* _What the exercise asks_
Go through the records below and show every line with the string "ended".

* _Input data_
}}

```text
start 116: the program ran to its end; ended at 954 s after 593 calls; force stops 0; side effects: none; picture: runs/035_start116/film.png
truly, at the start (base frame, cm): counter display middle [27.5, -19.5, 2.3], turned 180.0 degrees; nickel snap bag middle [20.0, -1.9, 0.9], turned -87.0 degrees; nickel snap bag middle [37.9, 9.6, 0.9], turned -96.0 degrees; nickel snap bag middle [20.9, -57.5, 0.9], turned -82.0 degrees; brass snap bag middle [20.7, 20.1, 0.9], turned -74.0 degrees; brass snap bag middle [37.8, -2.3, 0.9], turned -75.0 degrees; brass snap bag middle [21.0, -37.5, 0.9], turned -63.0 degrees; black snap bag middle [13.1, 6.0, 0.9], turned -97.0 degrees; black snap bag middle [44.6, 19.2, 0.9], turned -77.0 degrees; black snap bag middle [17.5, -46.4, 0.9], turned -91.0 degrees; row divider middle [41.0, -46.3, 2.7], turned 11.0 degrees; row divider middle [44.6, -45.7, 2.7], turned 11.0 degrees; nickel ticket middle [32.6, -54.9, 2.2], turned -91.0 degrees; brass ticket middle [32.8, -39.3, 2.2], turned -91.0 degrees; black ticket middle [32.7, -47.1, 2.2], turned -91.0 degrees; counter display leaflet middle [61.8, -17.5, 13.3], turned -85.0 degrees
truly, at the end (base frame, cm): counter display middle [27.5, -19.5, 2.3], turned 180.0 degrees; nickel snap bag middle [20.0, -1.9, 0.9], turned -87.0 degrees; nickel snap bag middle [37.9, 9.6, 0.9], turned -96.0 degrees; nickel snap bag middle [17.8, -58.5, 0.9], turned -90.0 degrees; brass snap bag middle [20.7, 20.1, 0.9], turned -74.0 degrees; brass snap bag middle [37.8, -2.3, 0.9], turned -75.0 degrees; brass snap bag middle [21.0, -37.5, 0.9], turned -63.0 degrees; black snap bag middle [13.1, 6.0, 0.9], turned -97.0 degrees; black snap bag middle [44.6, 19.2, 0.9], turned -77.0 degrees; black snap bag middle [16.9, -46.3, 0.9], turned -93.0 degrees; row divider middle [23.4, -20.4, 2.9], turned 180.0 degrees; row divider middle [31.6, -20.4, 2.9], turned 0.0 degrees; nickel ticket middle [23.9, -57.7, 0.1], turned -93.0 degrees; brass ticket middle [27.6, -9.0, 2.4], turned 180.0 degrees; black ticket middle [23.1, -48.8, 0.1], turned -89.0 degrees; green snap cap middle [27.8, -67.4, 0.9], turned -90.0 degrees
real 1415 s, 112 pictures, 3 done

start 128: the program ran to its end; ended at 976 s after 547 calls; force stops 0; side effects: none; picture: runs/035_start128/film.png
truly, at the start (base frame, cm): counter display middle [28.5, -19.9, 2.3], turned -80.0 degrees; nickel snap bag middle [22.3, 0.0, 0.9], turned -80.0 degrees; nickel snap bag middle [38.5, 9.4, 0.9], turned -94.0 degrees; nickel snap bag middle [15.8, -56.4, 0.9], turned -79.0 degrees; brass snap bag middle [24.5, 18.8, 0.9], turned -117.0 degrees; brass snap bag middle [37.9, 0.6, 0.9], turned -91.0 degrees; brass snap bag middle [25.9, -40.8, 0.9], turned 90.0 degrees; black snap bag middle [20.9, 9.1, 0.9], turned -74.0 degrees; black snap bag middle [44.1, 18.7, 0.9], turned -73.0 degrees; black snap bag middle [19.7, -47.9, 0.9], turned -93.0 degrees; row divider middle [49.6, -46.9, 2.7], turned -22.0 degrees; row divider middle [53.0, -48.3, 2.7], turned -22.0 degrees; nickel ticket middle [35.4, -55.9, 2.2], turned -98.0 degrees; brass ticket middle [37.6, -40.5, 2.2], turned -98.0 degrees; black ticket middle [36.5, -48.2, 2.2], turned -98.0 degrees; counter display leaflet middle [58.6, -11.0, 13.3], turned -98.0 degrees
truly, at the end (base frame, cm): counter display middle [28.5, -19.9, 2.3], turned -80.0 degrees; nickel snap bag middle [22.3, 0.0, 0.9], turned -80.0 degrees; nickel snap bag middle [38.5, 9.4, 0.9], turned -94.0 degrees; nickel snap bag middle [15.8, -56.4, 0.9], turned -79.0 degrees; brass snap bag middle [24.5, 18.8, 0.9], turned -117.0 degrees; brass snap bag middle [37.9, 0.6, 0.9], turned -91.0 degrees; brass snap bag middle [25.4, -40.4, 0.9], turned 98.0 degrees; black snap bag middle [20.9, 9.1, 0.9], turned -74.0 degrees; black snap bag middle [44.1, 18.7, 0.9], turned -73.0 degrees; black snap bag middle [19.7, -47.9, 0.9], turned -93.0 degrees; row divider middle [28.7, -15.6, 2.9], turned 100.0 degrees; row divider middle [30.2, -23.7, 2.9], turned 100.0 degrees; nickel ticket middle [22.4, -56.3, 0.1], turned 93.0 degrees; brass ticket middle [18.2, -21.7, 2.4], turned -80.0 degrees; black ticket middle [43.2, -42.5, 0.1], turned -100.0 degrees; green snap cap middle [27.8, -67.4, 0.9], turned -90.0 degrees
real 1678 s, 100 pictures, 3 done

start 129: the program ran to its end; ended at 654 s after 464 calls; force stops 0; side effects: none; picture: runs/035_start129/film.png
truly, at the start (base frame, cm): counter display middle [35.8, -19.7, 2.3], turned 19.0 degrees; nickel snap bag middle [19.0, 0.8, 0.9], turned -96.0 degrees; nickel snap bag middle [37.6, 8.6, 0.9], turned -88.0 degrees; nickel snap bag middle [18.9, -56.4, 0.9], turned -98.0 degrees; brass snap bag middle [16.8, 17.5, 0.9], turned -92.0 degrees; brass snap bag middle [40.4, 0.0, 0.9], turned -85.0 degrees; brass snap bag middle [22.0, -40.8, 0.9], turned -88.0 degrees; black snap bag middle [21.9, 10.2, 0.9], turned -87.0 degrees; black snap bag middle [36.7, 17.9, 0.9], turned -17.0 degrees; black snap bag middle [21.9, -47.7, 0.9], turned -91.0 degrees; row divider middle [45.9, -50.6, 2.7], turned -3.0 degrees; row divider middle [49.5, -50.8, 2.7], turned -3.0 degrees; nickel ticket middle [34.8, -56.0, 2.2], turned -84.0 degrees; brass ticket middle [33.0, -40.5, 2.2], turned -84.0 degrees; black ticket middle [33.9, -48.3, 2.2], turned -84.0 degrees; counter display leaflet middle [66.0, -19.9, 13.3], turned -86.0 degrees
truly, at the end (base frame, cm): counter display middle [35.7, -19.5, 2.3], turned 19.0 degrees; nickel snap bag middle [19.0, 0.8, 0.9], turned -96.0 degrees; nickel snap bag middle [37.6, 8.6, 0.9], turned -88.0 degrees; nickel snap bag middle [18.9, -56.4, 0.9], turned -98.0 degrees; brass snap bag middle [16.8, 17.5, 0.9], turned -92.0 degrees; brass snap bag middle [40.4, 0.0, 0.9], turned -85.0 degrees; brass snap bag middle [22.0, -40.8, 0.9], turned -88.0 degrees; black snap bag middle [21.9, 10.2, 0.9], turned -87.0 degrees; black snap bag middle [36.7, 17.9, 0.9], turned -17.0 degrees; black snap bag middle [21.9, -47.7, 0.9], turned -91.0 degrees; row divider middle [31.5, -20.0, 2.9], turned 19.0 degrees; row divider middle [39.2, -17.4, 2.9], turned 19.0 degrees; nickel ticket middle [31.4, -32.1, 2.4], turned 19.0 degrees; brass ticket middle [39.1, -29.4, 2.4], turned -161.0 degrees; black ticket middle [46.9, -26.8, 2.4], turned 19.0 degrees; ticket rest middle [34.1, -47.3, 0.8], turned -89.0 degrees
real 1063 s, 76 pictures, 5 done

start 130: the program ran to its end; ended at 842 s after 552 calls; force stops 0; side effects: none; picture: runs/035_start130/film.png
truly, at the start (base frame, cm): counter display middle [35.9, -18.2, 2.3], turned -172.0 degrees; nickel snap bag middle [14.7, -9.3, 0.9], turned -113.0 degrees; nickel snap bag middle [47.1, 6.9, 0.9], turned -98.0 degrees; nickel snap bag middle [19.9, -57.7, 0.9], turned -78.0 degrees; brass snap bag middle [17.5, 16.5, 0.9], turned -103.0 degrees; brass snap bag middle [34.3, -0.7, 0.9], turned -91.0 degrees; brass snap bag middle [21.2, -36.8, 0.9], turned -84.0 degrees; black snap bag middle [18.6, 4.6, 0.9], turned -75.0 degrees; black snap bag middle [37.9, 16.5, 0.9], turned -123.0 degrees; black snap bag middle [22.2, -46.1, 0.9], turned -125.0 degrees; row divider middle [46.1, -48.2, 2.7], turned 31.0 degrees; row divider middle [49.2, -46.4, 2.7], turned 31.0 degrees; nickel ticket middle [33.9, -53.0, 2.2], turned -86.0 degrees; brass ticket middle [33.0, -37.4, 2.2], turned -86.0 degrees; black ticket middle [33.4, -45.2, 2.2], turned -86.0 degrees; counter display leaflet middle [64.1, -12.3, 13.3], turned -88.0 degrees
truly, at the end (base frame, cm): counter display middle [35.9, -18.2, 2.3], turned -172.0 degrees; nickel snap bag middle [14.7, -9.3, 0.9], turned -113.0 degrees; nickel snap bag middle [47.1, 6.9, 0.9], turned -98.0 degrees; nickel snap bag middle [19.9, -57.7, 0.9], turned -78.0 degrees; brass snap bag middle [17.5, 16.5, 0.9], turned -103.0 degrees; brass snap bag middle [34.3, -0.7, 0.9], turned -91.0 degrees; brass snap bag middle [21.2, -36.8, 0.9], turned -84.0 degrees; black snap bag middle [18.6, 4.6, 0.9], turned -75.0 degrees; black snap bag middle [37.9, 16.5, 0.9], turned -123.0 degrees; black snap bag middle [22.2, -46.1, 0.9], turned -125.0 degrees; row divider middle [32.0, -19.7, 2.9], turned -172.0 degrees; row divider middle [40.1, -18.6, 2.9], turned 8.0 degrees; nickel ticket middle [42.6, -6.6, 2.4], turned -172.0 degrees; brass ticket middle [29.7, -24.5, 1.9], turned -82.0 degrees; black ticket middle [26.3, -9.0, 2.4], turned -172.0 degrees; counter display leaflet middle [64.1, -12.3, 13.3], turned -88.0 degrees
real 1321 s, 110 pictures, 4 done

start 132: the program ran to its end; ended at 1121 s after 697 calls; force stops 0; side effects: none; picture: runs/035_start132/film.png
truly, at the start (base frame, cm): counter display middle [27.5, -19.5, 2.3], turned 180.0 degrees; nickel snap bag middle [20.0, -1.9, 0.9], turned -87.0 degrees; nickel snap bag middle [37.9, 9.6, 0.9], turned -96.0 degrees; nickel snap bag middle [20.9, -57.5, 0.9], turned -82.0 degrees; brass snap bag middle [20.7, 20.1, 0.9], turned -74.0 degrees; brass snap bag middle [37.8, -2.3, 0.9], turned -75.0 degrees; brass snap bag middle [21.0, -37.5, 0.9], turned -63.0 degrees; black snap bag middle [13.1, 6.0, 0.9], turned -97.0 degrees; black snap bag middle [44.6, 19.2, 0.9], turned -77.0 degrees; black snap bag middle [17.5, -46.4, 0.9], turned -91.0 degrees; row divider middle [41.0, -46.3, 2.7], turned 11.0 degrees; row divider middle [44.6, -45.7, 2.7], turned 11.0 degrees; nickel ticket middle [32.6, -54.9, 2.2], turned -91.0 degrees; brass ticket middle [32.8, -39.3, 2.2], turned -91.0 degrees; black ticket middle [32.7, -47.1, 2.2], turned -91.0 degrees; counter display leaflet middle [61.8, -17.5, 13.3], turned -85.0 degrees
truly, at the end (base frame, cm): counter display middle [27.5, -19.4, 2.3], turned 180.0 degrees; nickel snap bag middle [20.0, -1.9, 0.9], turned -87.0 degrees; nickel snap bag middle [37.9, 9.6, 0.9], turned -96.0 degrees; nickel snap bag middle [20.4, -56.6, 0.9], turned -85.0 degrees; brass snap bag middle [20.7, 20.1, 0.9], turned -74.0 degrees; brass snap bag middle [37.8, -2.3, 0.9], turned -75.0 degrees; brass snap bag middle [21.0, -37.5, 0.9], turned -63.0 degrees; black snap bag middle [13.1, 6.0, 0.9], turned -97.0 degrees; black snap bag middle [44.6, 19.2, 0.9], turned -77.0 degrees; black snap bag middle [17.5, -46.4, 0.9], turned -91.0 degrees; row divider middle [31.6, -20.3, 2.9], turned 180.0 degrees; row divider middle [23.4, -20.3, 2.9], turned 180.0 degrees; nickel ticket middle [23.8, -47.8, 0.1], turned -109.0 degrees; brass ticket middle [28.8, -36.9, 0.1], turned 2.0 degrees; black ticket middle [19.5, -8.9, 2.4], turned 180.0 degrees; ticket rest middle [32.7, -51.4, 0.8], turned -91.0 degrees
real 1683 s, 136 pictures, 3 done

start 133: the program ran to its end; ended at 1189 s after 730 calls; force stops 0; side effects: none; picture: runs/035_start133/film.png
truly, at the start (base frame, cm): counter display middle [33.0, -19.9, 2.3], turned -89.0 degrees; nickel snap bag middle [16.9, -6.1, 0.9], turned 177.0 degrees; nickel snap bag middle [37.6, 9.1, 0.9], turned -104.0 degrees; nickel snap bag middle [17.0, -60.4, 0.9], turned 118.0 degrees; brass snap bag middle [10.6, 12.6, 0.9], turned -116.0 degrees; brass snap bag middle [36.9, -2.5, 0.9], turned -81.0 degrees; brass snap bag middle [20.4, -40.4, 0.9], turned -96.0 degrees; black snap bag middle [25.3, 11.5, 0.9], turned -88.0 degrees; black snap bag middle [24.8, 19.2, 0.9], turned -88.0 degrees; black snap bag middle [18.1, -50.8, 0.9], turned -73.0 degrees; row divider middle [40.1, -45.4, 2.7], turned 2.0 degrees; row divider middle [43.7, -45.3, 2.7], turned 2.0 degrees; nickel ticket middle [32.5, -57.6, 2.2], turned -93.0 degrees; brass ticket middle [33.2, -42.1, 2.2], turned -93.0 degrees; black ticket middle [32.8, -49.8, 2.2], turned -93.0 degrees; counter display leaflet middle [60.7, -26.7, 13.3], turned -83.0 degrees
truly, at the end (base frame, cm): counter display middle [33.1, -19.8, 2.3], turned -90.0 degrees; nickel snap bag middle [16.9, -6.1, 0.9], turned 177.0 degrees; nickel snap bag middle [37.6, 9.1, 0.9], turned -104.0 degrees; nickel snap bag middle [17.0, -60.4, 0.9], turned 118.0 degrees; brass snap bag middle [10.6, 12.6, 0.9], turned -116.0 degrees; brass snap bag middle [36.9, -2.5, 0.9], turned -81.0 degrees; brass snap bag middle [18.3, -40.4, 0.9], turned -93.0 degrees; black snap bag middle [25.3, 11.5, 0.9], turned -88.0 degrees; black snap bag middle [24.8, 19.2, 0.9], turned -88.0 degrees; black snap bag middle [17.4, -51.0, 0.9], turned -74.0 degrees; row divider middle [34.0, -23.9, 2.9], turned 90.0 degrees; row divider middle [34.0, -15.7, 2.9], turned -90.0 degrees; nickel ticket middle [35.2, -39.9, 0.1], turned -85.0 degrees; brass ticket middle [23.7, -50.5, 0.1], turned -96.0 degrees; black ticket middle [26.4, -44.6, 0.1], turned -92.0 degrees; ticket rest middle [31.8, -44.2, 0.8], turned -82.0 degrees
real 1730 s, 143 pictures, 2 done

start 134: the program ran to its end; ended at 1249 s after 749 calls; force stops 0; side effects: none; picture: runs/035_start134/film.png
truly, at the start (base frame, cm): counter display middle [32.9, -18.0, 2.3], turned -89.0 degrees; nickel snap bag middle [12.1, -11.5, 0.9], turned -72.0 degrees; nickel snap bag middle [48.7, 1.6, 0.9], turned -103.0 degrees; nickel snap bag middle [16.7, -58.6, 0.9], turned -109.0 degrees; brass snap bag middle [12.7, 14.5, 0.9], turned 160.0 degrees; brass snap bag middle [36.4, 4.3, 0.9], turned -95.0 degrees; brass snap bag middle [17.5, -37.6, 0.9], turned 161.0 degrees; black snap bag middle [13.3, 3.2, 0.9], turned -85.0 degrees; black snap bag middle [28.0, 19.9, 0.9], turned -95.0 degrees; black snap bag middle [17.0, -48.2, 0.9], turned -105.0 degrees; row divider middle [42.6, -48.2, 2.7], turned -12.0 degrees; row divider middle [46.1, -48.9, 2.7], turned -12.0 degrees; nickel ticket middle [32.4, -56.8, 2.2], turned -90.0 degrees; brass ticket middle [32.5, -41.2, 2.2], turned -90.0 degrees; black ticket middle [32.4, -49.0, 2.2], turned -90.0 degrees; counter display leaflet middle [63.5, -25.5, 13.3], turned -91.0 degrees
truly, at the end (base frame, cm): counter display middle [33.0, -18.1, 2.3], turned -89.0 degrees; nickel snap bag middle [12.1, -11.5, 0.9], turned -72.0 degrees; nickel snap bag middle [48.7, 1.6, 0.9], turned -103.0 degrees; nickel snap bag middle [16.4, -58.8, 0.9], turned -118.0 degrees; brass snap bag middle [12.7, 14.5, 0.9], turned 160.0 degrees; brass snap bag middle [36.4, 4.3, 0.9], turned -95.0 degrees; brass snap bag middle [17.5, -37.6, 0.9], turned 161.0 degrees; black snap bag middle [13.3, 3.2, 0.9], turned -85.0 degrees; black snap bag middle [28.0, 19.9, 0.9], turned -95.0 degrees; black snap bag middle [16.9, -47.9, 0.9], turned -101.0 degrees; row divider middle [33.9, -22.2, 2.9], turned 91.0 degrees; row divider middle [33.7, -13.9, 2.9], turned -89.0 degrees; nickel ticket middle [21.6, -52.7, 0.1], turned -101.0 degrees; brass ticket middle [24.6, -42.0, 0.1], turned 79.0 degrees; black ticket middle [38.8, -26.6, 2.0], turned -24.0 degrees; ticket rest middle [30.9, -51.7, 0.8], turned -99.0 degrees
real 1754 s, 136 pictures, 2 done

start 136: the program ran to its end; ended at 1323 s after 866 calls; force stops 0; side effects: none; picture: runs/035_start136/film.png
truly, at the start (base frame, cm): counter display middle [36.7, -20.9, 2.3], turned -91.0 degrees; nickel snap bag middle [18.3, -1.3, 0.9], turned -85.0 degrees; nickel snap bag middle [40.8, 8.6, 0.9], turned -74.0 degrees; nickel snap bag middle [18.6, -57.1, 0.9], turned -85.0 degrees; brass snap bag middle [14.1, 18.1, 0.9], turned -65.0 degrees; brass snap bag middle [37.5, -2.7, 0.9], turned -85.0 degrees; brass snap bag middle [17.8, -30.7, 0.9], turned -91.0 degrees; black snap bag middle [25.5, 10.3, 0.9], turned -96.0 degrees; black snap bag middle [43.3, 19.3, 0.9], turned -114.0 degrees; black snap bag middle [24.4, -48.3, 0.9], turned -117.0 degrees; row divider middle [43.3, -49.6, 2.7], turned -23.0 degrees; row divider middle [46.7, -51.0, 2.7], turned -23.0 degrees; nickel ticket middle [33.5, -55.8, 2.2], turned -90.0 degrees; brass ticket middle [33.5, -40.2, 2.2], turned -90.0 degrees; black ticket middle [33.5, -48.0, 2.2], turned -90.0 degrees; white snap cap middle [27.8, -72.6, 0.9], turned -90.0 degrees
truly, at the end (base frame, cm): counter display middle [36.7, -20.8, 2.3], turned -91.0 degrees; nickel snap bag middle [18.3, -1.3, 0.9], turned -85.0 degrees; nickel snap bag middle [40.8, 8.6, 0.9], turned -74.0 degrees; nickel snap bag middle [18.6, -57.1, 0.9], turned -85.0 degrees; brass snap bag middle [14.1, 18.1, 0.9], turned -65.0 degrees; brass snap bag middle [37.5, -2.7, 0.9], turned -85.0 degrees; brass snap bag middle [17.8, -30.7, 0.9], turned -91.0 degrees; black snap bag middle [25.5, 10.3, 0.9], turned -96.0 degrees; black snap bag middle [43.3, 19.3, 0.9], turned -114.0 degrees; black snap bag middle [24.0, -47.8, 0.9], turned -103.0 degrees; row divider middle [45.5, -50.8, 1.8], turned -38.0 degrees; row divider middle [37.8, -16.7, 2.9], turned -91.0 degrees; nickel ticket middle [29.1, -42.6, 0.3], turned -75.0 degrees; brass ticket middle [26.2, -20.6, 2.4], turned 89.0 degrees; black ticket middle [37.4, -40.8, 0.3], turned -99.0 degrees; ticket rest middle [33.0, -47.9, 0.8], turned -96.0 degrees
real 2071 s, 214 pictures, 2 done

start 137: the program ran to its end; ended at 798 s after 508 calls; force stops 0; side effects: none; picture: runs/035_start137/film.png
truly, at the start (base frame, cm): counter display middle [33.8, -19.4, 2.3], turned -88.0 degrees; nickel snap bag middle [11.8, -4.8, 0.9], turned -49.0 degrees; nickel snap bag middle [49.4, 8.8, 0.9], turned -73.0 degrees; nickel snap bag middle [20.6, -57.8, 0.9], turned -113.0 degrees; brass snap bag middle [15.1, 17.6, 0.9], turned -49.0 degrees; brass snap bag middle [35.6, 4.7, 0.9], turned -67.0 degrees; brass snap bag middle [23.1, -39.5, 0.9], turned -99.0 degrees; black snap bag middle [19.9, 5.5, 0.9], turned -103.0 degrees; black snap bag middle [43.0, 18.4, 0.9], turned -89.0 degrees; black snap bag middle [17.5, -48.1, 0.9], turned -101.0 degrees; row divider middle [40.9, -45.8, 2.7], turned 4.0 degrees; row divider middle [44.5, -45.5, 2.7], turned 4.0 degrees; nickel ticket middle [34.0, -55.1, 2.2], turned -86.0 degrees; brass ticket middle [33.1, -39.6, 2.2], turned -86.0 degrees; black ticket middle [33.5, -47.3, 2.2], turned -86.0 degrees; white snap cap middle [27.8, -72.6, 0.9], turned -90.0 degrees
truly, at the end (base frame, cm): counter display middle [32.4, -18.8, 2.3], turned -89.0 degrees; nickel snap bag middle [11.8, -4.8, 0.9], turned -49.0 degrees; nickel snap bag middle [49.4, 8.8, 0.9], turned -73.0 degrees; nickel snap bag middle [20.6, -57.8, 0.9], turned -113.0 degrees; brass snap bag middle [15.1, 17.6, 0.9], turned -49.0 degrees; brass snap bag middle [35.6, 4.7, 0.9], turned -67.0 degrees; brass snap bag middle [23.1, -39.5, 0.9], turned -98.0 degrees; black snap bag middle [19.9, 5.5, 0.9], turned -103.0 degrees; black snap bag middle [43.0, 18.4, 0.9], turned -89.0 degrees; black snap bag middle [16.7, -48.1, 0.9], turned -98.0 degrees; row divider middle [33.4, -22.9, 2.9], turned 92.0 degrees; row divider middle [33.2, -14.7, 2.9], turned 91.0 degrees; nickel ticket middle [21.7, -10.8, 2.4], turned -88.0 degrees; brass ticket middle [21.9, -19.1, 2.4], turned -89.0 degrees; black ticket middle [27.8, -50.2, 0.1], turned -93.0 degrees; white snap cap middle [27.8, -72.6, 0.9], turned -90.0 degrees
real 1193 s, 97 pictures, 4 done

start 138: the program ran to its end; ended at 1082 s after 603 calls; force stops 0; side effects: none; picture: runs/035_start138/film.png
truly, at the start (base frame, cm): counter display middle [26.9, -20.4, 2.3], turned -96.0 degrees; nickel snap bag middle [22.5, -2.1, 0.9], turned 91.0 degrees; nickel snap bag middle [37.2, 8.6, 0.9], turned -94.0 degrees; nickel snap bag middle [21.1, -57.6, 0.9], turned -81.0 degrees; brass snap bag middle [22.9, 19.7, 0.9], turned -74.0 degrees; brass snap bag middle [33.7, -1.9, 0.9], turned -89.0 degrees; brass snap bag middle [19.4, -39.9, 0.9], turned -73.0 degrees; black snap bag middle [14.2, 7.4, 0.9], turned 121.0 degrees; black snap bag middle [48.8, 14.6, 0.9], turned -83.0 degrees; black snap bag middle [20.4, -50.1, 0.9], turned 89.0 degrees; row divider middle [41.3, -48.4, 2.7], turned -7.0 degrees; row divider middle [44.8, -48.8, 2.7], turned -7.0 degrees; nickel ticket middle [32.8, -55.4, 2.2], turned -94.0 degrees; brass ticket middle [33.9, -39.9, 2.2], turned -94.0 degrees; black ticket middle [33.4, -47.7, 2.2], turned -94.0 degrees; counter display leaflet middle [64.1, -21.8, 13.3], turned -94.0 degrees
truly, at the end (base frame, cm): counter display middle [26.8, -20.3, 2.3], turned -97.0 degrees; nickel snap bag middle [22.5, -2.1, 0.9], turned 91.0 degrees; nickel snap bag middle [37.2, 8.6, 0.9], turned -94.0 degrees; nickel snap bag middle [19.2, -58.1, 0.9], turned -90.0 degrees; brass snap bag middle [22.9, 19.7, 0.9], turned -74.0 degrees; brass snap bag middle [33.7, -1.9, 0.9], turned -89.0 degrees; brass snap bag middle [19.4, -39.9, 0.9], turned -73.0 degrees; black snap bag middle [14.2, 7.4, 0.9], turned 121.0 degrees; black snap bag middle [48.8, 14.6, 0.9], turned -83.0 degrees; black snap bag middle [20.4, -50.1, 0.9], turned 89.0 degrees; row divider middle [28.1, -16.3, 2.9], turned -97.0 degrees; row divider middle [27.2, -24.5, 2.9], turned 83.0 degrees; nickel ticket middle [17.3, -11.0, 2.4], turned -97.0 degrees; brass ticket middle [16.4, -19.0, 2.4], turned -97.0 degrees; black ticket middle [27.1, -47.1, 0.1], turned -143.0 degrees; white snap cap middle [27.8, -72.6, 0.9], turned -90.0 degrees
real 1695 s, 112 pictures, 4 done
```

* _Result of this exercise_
start 116: the program ran to its end; ended at 954 s after 593 calls; force stops 0; side effects: none; picture: runs/035_start116/film.png
start 128: the program ran to its end; ended at 976 s after 547 calls; force stops 0; side effects: none; picture: runs/035_start128/film.png
start 129: the program ran to its end; ended at 654 s after 464 calls; force stops 0; side effects: none; picture: runs/035_start129/film.png
start 130: the program ran to its end; ended at 842 s after 552 calls; force stops 0; side effects: none; picture: runs/035_start130/film.png
start 132: the program ran to its end; ended at 1121 s after 697 calls; force stops 0; side effects: none; picture: runs/035_start132/film.png
start 133: the program ran to its end; ended at 1189 s after 730 calls; force stops 0; side effects: none; picture: runs/035_start133/film.png
start 134: the program ran to its end; ended at 1249 s after 749 calls; force stops 0; side effects: none; picture: runs/035_start134/film.png
start 136: the program ran to its end; ended at 1323 s after 866 calls; force stops 0; side effects: none; picture: runs/035_start136/film.png
start 137: the program ran to its end; ended at 798 s after 508 calls; force stops 0; side effects: none; picture: runs/035_start137/film.png
start 138: the program ran to its end; ended at 1082 s after 603 calls; force stops 0; side effects: none; picture: runs/035_start138/film.png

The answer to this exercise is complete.